What the Sextant Actually Does

A sextant measures the angle between two visible objects — most commonly the sun or a star and the horizon. That angle, combined with the exact time of the observation and printed almanac tables, produces a position line. Cross two such lines from observations on different bodies and you have a fix. The instrument itself is mechanically simple: a calibrated arc, a moveable index arm, two mirrors, and a small telescope. A navigator could learn to take a sun sight in an afternoon and produce results accurate to within a mile or two with practice.

The arc of the standard instrument spans 60 degrees — one sixth of a circle — which is the origin of the name. Early octants, which preceded the sextant, used a 45-degree arc. The expanded range of the sextant allowed the measurement of lunar distances, a method of finding longitude by measuring the moon's angular distance from a nearby star and comparing the result against pre-computed tables. This technique, though labour-intensive, was the only independent means of finding longitude at sea before reliable chronometers became widely available.

Development and the Canadian Connection

The reflecting quadrant was invented around 1730, with credit attributed separately to John Hadley in England and Thomas Godfrey in Pennsylvania. The sextant as a distinct instrument appeared by the 1750s. By the time French and British survey vessels were working the Gulf of St. Lawrence in the 1760s and 1770s, the sextant was standard equipment.

Samuel Holland, Surveyor General of Quebec after 1764, carried sextants and an astronomical quadrant on his surveys of Prince Edward Island and the Gulf coast. His position data, combined with Joseph Frederick DesBarres's subsequent Atlantic Neptune charts, gave the Royal Navy the first reliable angular measurements of the Canadian Maritime coastline.
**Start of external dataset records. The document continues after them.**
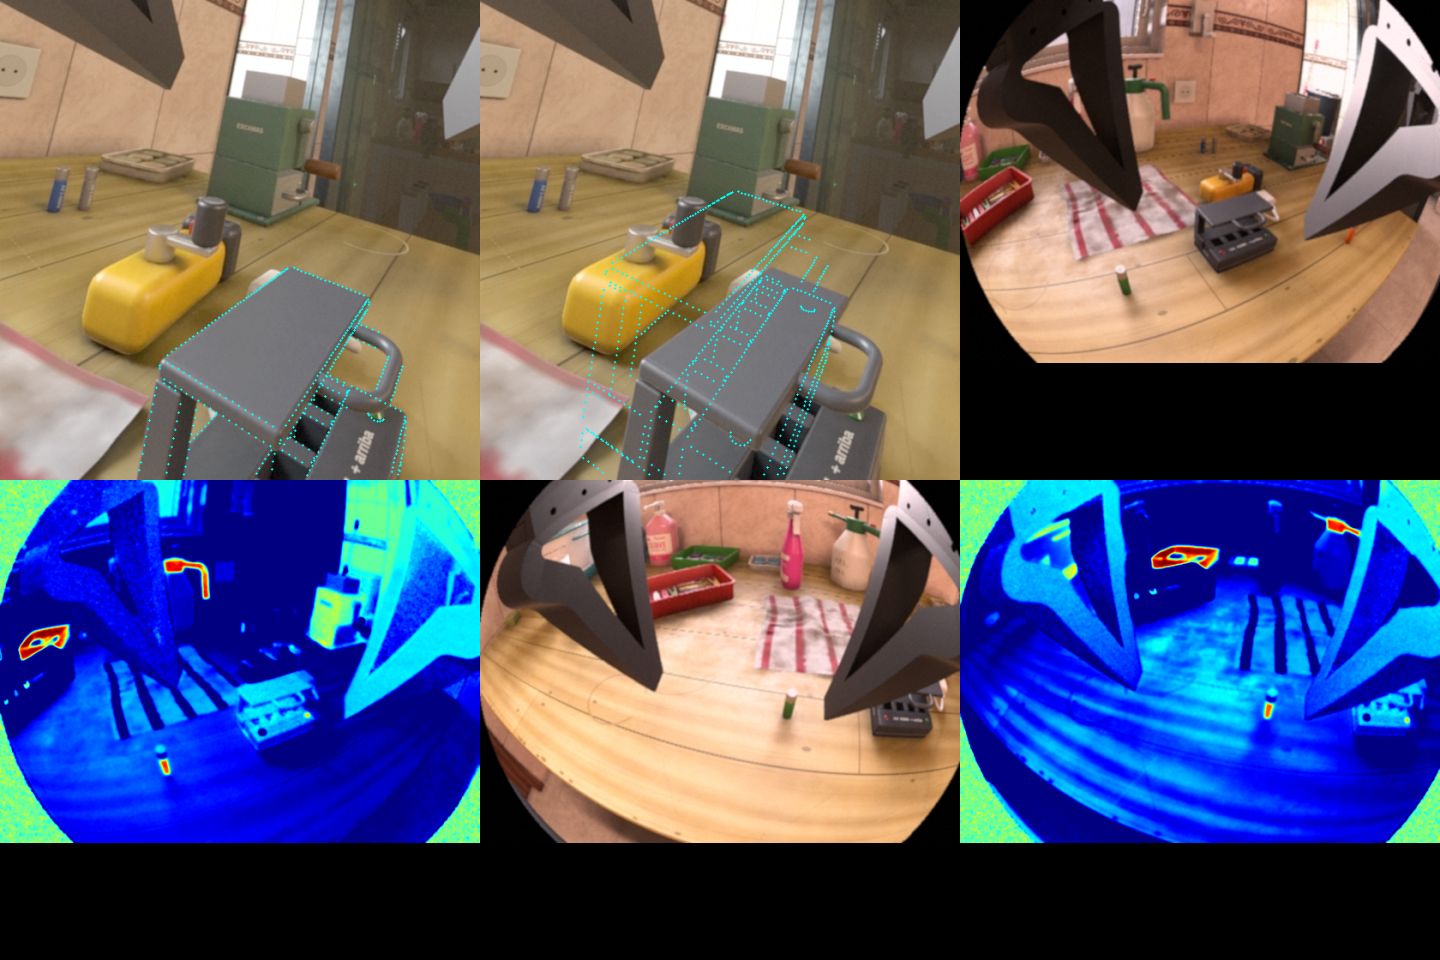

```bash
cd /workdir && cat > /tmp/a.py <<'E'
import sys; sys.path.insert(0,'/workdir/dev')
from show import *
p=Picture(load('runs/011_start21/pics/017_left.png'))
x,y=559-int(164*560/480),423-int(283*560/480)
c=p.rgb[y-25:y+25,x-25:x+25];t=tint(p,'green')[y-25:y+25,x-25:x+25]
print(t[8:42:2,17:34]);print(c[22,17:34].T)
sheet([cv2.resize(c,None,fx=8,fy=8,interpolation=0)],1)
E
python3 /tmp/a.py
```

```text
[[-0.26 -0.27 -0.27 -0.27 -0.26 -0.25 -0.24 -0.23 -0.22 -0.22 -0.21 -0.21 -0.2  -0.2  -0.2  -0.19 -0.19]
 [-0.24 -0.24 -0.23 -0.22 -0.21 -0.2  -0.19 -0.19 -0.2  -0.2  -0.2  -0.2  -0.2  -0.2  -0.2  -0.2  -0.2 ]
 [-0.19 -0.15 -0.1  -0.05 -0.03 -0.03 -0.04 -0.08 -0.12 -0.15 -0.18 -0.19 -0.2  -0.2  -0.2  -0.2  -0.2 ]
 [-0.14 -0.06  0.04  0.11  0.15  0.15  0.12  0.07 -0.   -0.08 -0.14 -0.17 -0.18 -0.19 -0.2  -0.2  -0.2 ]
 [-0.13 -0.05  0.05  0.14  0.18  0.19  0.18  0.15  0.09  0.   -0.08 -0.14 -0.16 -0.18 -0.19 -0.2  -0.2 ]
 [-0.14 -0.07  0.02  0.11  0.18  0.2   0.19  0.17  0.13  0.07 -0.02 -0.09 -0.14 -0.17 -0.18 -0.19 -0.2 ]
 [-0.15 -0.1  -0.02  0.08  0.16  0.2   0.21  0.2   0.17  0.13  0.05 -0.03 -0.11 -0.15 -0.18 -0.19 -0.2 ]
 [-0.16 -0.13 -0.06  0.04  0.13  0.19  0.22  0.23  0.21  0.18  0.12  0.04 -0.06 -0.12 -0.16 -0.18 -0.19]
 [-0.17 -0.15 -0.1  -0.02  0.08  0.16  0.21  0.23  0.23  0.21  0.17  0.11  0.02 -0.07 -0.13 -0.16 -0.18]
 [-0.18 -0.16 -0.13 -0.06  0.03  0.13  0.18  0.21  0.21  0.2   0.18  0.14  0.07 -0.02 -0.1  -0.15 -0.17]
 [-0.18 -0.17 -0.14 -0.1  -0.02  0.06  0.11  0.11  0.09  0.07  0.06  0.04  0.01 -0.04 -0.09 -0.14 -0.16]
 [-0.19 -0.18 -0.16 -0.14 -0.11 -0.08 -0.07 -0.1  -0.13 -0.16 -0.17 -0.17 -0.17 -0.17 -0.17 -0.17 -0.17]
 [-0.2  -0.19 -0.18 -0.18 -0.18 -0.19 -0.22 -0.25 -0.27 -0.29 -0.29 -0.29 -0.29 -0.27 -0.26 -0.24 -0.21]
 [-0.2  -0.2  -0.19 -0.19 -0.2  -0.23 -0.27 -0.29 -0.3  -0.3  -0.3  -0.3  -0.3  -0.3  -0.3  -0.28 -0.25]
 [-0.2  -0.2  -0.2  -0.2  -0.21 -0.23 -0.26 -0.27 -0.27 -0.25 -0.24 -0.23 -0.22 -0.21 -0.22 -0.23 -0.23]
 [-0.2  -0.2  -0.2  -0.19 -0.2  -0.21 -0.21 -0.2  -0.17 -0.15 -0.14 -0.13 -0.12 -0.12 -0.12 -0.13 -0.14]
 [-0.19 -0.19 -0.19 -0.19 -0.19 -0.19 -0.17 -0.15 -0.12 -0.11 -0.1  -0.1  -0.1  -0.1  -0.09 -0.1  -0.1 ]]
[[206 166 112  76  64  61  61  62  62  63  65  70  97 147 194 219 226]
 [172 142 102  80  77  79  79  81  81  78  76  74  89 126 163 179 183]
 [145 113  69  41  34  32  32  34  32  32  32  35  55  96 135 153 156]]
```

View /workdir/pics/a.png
The accuracy of those charts depended directly on the quality of the celestial observations made with these instruments.

Marine chronometer used alongside the sextant for longitude determination
A marine chronometer of the type used alongside the sextant. The chronometer kept Greenwich Mean Time; the sextant provided the local apparent time. The difference between the two gave longitude. Wikimedia Commons.

How a Sun Sight Was Taken

At apparent noon, when the sun reached its highest point above the horizon, a navigator took what was called a meridian altitude. The procedure: hold the sextant to the eye, swing the index arm until the sun's reflected image in the horizon glass aligns with the visible horizon, and read the angle from the arc. Tables in the Nautical Almanac, published annually by the British Admiralty from 1767 onward, gave the sun's declination for every day of the year. A short calculation combining the observed altitude and the declination produced the observer's latitude.
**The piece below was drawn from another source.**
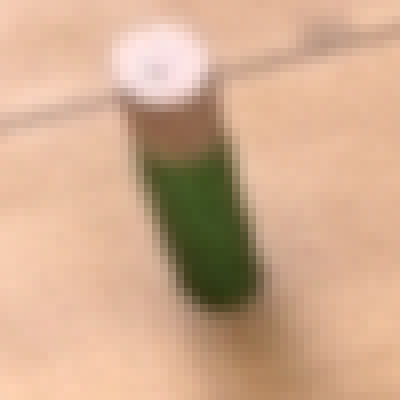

Longitude required time. A ship's chronometer was set to Greenwich Mean Time before departure. The navigator observed local noon — when the sun reached its meridian — and noted the chronometer time at that moment. Every four minutes of time difference corresponded to one degree of longitude. A chronometer accurate to within a few seconds could produce longitude to within a nautical mile.

The Morning Star Sight

Latitude at noon was a single line of position. For a full fix, navigators also took sights at morning and evening twilight, when both stars and the horizon were simultaneously visible. Three star sights taken in quick succession and plotted on a chart gave a small triangle of position lines; the centre of the triangle was the estimated position. This technique, called a running fix when observations were spread over time, remained the backbone of offshore navigation until satellite systems became available in the 1980s.

Instruments Held by Canadian Maritime Collections

Several institutional collections in Canada hold notable sextant examples. The Maritime Museum of British Columbia in Victoria includes 19th-century examples from the Pacific coastal trade. The Musée de la mer on Île Bonaventure in Quebec holds instruments connected to the Gulf of St. Lawrence fishery. The Naval Museum of Halifax maintains documentation of the instruments used by the Royal Canadian Navy during the two World Wars, a period when celestial navigation was still the primary offshore method.
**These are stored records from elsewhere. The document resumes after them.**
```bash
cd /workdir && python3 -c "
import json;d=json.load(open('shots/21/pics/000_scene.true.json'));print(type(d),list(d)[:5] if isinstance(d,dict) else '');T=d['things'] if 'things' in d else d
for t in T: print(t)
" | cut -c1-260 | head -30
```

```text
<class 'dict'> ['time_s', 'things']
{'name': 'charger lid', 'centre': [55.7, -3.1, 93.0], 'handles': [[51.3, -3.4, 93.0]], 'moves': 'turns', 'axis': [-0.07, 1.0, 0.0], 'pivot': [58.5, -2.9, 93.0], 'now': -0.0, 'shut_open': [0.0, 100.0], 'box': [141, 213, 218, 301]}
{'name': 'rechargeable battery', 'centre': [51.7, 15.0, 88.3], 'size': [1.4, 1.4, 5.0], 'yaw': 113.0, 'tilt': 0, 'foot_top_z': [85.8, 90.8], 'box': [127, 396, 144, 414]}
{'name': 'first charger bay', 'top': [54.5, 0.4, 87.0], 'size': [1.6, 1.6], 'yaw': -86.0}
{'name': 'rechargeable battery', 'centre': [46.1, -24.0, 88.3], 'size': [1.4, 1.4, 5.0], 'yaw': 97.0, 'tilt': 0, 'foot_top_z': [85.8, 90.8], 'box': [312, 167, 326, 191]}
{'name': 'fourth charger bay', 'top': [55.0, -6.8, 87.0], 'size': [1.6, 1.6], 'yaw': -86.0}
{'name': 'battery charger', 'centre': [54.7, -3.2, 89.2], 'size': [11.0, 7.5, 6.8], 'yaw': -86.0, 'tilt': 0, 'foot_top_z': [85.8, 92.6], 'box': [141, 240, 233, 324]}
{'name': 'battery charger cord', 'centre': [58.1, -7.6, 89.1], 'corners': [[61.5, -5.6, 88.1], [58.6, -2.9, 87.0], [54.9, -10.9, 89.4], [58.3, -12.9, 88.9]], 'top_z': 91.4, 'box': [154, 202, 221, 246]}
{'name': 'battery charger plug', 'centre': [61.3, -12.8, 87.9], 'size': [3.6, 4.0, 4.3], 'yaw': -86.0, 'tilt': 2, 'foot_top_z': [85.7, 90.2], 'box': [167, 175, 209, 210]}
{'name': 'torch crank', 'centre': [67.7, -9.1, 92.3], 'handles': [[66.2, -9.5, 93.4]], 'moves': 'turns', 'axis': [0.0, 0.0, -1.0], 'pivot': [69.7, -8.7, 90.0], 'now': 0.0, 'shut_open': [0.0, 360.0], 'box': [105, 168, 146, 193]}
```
Most maritime sextants found in Canadian collections were made in London by instrument makers such as Heath & Co., Kelvin & Hughes, and Henry Hughes & Son. These firms dominated naval instrument supply from the mid-1800s through the mid-1900s. A few examples survive from Canadian makers, particularly from Halifax workshops that repaired rather than manufactured navigational instruments.

When the Sextant Stopped Being the Primary Tool

The Transport Canada certificate of competency for watch officers required demonstrated celestial navigation ability until the late 1990s. LORAN, Omega, and Decca radio navigation systems had been available since the 1940s and 1950s, but their coverage gaps meant the sextant remained necessary for ocean passages. GPS, declared operational in 1995, effectively ended the routine use of celestial navigation in commercial shipping within a decade. The Royal Canadian Naval College at Halifax retained celestial navigation in its curriculum as a backup method until 2013.